Il résulte de l’instruction M. A… est dépourvu de logement et justifie d’une attestation d’élection de domicile auprès du centre d’action sociale de la ville de Paris dans le 17ème arrondissement. Il n’a reçu aucune offre d’hébergement tenant compte de ses besoins. Dès lors, sa demande doit être satisfaite d’urgence.

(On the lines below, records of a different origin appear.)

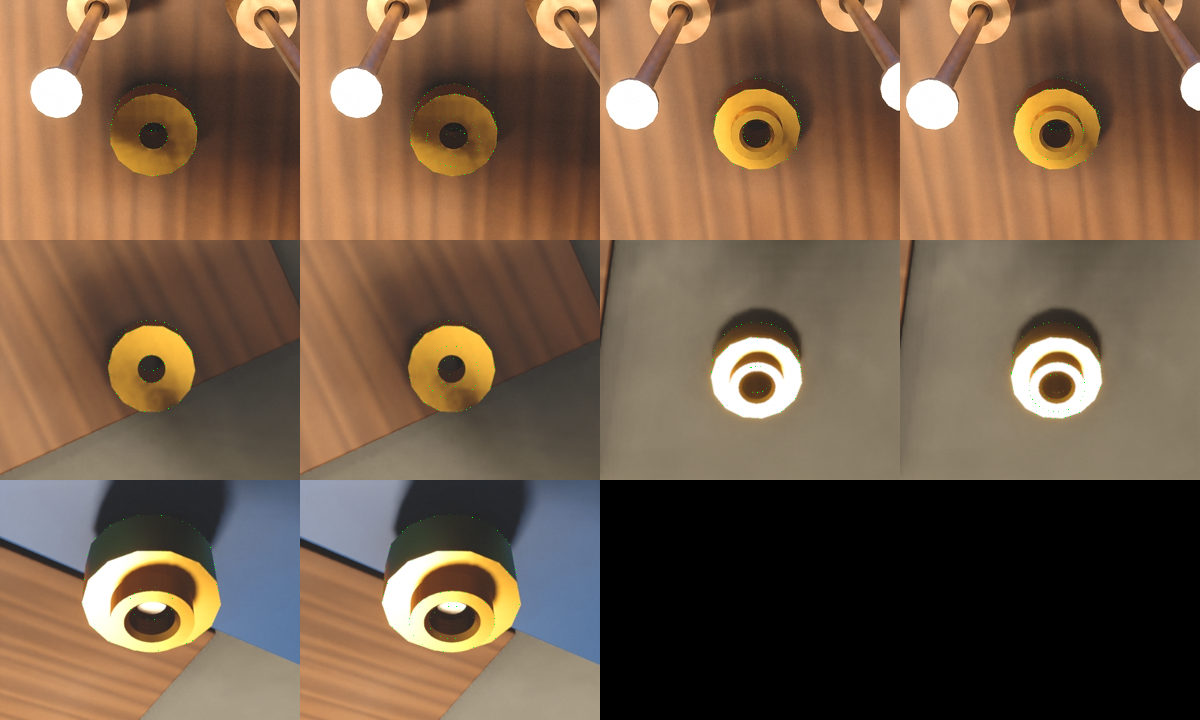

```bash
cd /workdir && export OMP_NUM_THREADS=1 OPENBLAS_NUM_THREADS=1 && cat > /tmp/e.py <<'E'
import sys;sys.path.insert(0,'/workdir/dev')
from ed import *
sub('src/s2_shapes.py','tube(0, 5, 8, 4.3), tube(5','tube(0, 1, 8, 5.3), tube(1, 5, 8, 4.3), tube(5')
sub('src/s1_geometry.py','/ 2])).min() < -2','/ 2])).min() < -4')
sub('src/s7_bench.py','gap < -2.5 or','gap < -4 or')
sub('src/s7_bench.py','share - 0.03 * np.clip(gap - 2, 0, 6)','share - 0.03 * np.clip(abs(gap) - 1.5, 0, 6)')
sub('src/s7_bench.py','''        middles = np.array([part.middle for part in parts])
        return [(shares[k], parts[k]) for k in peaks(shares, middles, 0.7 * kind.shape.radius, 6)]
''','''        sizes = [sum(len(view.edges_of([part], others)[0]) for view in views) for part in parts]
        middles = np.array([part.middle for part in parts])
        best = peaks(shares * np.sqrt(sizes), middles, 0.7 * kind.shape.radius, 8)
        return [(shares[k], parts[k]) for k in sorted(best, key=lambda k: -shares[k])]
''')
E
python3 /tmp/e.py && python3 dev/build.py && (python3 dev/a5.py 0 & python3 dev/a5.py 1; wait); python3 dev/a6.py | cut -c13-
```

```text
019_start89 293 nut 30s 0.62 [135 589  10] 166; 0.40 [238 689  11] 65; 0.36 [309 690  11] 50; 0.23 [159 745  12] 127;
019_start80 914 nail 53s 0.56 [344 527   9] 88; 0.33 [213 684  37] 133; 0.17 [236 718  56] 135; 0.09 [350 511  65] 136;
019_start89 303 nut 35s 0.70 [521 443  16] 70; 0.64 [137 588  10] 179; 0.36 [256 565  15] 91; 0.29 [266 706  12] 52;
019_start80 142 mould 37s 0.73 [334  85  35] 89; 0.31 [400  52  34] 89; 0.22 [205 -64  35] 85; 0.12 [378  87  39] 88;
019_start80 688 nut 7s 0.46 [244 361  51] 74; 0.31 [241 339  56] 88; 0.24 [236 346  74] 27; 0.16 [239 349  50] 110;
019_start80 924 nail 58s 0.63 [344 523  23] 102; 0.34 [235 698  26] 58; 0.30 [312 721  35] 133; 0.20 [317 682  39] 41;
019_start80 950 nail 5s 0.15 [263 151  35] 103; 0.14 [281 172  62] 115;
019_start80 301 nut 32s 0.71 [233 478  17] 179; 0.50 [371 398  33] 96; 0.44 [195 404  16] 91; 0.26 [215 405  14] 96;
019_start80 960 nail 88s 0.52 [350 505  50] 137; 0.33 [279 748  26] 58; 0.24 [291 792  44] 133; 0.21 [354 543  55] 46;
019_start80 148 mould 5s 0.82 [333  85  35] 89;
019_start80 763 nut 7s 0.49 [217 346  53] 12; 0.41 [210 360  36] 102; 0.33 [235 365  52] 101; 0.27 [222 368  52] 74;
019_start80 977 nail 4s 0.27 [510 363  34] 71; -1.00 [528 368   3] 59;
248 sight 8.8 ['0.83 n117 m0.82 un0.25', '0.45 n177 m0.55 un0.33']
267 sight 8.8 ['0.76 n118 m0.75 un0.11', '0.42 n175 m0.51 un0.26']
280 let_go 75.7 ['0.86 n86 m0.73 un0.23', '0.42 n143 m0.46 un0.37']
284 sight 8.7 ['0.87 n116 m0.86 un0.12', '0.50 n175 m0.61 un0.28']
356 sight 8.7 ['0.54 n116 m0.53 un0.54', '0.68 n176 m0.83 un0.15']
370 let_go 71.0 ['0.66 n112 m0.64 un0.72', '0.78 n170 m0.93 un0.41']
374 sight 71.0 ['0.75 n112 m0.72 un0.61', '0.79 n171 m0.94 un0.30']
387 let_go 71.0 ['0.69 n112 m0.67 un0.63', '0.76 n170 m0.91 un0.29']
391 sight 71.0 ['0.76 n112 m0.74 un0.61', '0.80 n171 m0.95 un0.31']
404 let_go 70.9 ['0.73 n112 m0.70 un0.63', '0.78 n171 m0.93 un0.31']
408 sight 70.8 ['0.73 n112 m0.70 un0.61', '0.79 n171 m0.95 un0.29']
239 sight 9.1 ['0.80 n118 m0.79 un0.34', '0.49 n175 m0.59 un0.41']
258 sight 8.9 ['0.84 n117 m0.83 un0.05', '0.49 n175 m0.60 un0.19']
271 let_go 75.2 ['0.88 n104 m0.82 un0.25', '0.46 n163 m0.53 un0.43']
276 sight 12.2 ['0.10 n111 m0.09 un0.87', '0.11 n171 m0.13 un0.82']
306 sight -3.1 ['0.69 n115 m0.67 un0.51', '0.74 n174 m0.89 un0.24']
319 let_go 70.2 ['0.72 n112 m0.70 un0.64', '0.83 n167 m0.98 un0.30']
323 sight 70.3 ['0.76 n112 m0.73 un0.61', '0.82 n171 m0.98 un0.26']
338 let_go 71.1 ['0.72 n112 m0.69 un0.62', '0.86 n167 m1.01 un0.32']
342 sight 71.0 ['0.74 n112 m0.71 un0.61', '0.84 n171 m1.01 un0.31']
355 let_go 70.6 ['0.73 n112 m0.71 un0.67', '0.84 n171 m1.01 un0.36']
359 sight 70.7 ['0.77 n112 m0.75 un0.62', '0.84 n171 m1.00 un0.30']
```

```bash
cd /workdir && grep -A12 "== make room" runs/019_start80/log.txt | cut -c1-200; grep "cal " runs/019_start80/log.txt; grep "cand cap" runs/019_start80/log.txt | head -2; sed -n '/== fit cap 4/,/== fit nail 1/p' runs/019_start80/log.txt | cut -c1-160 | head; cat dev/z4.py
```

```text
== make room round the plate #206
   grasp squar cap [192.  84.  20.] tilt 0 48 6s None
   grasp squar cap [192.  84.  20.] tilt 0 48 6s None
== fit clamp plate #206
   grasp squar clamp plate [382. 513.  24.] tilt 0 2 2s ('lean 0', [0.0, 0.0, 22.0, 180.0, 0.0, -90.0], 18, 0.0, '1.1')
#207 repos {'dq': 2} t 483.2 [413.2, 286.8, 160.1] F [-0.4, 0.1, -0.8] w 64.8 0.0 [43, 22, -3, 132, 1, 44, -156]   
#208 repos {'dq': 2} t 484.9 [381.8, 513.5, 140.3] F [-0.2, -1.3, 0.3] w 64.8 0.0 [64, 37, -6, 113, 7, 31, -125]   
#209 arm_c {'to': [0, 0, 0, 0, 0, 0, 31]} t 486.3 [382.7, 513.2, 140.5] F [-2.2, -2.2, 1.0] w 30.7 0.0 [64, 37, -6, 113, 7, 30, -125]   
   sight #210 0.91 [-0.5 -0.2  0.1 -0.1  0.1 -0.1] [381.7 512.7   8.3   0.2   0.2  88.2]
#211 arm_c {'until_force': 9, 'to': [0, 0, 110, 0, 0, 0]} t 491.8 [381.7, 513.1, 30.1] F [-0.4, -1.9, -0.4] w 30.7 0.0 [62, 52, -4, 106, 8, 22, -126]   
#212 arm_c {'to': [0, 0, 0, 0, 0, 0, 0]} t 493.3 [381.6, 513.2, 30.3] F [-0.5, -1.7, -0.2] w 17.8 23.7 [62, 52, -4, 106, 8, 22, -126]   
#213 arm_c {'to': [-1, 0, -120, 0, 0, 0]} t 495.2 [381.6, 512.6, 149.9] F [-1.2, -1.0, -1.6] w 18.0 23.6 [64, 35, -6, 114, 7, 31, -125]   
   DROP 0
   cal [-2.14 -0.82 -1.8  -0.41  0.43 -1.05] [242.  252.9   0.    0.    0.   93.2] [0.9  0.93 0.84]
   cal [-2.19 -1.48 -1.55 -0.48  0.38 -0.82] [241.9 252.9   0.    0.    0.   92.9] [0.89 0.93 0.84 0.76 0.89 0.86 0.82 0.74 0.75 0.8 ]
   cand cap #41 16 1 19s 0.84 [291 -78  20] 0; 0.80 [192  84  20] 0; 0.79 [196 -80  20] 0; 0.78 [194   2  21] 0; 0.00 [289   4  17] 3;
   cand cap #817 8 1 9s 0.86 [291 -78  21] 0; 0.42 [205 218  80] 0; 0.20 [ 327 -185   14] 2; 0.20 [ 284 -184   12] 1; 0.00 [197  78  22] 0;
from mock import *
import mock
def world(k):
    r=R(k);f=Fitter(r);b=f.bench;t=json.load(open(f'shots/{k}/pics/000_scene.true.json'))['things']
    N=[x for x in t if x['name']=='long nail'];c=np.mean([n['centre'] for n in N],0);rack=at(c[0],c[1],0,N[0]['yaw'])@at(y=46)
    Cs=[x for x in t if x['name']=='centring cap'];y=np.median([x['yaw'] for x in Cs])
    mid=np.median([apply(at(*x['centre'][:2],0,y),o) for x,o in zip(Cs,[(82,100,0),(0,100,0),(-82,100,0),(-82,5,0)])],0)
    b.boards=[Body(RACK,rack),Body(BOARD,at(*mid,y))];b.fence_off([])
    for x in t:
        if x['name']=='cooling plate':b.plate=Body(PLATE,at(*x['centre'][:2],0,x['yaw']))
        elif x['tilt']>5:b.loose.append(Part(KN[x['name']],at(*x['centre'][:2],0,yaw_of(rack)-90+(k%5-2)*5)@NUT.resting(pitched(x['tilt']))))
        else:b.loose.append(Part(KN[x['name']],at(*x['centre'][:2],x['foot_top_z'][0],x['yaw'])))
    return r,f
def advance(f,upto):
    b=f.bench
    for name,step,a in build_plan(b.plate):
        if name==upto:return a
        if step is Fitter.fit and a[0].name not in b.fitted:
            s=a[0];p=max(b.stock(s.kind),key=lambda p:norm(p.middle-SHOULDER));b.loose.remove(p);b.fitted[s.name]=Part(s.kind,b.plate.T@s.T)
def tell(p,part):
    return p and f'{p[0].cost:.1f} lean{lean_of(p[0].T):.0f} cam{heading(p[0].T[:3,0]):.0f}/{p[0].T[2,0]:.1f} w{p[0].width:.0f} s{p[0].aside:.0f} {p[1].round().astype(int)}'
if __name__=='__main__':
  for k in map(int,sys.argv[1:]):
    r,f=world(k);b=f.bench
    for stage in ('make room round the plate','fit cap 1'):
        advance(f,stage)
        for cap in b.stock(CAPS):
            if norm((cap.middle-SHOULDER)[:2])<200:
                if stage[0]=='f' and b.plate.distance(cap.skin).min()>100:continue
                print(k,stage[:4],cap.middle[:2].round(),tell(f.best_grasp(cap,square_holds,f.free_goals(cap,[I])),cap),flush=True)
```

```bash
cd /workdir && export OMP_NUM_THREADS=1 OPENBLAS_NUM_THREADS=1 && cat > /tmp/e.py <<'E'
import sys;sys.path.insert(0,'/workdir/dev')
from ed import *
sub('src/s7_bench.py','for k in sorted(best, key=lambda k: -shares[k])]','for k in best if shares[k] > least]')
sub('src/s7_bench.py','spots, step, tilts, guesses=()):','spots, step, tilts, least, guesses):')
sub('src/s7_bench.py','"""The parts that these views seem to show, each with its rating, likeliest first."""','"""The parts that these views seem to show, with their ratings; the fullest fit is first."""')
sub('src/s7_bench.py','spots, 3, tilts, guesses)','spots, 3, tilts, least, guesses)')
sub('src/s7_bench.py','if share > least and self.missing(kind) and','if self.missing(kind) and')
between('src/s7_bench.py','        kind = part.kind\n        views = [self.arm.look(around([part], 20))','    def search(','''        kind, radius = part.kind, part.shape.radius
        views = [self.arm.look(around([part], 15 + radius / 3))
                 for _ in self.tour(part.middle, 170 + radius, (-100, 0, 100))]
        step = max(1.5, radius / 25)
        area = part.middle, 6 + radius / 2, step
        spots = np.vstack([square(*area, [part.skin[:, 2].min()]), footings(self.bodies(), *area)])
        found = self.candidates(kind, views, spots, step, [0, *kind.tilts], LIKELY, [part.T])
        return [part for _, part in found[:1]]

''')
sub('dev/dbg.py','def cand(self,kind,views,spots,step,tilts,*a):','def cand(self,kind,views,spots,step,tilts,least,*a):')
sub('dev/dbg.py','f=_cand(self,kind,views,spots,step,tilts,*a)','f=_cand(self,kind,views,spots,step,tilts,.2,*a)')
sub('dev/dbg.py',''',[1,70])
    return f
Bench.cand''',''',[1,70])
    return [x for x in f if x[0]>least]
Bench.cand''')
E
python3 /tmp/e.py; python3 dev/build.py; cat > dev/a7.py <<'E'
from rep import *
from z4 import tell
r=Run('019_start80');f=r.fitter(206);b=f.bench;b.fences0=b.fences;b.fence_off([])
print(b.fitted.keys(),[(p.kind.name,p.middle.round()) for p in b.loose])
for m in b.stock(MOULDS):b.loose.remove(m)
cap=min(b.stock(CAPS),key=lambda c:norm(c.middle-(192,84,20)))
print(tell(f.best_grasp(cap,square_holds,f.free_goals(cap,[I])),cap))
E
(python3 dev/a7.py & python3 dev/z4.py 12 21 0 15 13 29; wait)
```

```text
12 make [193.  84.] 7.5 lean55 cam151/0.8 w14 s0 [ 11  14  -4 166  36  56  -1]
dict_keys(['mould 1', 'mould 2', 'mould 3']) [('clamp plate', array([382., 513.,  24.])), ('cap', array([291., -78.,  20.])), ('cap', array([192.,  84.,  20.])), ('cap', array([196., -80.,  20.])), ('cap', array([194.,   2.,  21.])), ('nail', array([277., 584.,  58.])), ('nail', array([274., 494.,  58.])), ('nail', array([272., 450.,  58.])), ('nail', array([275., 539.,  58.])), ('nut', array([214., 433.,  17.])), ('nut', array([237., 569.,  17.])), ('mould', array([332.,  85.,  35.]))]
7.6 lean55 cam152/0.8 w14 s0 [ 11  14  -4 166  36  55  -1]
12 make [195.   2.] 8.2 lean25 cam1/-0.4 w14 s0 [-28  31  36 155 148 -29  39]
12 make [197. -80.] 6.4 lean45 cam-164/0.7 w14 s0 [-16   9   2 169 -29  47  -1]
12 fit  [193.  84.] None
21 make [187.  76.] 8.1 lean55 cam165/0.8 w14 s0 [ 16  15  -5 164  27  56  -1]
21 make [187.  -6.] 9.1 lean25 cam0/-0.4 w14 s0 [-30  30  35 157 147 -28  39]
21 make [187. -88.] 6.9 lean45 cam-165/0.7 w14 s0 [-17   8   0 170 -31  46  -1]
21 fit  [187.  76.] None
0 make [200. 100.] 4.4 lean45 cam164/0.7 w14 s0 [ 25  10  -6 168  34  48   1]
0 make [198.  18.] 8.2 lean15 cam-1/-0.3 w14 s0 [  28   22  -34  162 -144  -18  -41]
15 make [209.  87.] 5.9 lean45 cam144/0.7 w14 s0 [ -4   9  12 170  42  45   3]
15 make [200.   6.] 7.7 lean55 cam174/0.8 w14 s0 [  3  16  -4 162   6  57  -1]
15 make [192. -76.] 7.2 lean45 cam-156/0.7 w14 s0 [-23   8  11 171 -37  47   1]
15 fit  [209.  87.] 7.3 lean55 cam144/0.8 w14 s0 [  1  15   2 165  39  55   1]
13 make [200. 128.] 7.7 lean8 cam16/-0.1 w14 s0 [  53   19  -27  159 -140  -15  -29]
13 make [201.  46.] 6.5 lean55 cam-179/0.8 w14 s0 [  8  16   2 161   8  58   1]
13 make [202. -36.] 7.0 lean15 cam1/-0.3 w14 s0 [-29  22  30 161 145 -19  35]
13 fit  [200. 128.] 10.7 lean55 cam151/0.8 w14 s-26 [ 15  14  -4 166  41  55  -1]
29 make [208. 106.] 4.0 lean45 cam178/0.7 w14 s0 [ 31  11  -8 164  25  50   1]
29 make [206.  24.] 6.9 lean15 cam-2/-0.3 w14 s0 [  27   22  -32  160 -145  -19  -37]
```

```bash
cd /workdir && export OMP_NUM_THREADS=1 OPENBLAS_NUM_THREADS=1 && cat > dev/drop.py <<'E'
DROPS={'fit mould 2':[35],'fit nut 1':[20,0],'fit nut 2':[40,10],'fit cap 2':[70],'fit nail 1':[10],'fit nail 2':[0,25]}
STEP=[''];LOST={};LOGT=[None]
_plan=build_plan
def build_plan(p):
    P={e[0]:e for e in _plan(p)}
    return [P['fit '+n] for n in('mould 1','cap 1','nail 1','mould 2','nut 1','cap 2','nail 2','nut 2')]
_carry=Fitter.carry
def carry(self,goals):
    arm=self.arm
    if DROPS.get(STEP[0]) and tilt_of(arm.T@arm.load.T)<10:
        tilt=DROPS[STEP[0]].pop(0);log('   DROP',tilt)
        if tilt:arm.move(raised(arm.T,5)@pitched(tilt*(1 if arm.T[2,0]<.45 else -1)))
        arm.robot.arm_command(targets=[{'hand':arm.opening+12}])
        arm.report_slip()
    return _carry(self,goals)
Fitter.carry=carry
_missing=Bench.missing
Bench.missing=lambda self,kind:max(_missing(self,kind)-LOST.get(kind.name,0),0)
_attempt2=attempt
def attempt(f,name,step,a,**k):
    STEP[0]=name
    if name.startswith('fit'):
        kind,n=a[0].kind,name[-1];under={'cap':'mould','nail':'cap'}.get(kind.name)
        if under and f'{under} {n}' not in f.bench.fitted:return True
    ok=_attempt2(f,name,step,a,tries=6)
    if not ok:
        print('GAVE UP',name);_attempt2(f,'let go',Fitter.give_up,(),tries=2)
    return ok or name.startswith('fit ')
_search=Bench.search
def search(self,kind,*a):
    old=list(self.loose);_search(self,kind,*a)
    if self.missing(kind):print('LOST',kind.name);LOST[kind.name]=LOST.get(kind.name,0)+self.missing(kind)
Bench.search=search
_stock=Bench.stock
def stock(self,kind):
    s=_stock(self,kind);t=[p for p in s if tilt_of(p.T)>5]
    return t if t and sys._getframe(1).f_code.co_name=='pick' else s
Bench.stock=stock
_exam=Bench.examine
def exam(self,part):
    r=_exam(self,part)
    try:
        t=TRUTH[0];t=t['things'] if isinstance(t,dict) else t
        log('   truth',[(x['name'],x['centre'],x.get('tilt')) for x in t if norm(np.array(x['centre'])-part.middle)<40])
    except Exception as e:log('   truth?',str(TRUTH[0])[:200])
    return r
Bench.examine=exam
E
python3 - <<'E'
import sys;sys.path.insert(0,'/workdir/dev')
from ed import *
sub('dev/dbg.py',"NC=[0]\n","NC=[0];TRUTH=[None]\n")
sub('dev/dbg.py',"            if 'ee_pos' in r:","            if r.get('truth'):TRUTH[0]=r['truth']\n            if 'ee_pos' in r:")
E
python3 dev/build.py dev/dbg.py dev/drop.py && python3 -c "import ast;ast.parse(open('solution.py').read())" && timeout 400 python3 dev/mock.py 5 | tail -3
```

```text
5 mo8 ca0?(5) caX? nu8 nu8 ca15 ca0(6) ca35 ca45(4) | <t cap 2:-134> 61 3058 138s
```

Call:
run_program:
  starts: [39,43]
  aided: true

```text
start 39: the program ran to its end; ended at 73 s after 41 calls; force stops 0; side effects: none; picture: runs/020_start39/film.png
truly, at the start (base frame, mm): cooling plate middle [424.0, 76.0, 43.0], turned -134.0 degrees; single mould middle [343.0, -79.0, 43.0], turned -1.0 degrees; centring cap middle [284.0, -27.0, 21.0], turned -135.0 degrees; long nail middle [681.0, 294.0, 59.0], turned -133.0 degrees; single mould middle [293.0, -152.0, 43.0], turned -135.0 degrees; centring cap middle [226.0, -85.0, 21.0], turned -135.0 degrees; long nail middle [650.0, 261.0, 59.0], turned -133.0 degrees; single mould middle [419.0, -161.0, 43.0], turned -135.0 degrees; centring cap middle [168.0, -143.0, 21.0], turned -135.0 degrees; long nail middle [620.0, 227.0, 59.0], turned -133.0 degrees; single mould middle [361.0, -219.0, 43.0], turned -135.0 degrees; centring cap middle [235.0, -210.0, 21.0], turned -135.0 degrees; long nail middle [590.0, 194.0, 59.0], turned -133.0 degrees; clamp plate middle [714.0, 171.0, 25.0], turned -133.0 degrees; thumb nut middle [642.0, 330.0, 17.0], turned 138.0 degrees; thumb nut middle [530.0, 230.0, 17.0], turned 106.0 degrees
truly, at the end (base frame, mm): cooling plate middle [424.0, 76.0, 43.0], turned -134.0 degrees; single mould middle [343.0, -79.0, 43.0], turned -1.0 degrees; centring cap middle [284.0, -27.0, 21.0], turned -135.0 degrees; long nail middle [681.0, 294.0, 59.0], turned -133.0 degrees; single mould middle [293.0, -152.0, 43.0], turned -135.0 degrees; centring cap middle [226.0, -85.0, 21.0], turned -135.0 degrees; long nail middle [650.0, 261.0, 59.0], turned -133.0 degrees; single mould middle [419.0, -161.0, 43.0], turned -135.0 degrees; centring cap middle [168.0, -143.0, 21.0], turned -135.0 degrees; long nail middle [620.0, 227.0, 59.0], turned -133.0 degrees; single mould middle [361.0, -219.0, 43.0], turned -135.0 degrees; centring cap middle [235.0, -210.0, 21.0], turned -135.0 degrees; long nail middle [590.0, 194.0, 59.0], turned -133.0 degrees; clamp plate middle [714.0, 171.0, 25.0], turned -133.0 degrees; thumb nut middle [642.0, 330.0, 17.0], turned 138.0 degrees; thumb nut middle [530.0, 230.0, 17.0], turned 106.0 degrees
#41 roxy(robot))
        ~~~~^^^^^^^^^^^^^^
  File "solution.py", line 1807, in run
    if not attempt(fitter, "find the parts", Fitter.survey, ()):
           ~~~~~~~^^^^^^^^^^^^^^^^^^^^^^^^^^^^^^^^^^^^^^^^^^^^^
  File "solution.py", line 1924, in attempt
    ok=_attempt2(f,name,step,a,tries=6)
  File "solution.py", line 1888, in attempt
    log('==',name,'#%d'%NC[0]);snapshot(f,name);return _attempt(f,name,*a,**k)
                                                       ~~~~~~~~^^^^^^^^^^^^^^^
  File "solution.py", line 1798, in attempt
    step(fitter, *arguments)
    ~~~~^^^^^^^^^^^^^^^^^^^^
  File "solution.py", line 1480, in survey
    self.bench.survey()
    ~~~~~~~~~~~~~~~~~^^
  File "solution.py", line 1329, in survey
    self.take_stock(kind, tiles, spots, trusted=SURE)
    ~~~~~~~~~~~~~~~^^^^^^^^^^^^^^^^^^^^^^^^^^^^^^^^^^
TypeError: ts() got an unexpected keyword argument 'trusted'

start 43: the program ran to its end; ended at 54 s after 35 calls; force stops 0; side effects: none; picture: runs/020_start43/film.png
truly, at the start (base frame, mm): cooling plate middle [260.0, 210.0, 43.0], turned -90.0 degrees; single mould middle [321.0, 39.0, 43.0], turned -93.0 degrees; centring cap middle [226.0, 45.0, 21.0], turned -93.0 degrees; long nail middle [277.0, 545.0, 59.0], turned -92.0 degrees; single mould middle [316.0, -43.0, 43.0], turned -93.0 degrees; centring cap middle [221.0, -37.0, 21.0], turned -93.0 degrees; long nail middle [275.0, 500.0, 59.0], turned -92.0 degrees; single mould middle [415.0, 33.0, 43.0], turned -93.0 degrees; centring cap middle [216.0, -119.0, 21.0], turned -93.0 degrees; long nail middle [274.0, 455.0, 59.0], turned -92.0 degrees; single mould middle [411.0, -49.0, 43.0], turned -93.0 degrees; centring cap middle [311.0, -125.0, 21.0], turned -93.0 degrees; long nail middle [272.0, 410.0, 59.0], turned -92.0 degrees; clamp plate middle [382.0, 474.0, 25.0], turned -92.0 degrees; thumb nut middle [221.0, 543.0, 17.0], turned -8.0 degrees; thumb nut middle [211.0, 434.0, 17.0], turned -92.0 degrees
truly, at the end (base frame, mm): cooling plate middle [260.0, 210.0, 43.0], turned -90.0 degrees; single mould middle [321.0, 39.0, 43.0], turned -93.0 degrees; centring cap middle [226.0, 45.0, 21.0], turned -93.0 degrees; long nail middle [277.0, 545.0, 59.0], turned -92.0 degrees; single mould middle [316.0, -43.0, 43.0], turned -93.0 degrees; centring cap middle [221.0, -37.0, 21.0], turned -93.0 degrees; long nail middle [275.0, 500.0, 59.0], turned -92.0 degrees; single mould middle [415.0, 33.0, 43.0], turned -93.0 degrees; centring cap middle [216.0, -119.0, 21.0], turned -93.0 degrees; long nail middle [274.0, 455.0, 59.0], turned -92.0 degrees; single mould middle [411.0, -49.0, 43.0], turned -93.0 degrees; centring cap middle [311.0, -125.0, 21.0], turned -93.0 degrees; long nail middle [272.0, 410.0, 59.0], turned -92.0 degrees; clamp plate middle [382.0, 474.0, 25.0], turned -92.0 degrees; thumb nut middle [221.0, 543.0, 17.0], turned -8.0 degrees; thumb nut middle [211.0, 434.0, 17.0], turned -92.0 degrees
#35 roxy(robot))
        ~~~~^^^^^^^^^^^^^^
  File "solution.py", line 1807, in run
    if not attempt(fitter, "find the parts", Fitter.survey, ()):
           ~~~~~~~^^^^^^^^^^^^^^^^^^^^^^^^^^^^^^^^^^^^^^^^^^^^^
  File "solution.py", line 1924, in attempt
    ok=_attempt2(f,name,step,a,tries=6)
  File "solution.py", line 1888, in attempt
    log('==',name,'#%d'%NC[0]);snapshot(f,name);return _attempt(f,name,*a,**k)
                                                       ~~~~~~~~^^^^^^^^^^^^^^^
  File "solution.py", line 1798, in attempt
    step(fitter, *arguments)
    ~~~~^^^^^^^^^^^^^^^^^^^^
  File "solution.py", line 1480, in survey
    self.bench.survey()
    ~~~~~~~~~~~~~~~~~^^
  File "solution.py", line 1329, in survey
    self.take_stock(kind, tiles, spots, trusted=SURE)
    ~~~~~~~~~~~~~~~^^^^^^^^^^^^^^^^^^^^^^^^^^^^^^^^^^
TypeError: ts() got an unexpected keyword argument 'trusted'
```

Dans ces conditions, il y a lieu d’y procéder par ordonnance et d’enjoindre au préfet de la région d’Île-de-France, préfet de Paris, d’assurer le relogement de M. A….
Sur l’astreinte :
5.
Il y a lieu, dans les circonstances de l’espèce, d’assortir l’injonction décidée au point 4 ci-dessus de l’astreinte prévue par l’article L. 441-2-3-1 du code de la construction et de l’habitation, dont le montant doit être fixé, pour une personne, à 50 euros par jour de retard à compter du 1er juillet 2026. Cette astreinte sera versée par les services de l’État au fonds national d’accompagnement vers et dans le logement selon les modalités prévues par l’article L. 441-2-3-1 précité du code de la construction et de l’habitation, jusqu’à sa liquidation définitive par le juge.
O R D O N N E :
Article 1er : Il est enjoint au préfet de la région d’Île-de-France, préfet de Paris, d’assurer l’hébergement de M. A…, sous une astreinte destinée au fonds national d’accompagnement vers et dans le logement.
Article 2 : L’astreinte, d’un montant de 50 euros par jour de retard à compter du 1er juillet 2026, sera versée par les services de l’État au fonds national d’accompagnement vers et dans le logement selon les modalités prévues par l’article L. 441-2-3-1 du code de la construction et de l’habitation, jusqu’à sa liquidation définitive par le juge.
Article 3 : La présente ordonnance sera notifiée à M. B… A… et au ministre chargé de la ville et du logement.
Copie en sera adressée au préfet de la région d’Île-de-France, préfet de Paris.
Fait à Paris le 4 mai 2026.
La magistrate désignée,
signé
A. Stoltz-Valette
La République mande et ordonne au ministre chargé de la ville et du logement en ce qui le concerne ou à tous commissaires de justice à ce requis en ce qui concerne les voies de droit commun contre les parties privées, de pourvoir à l’exécution de la présente ordonnance.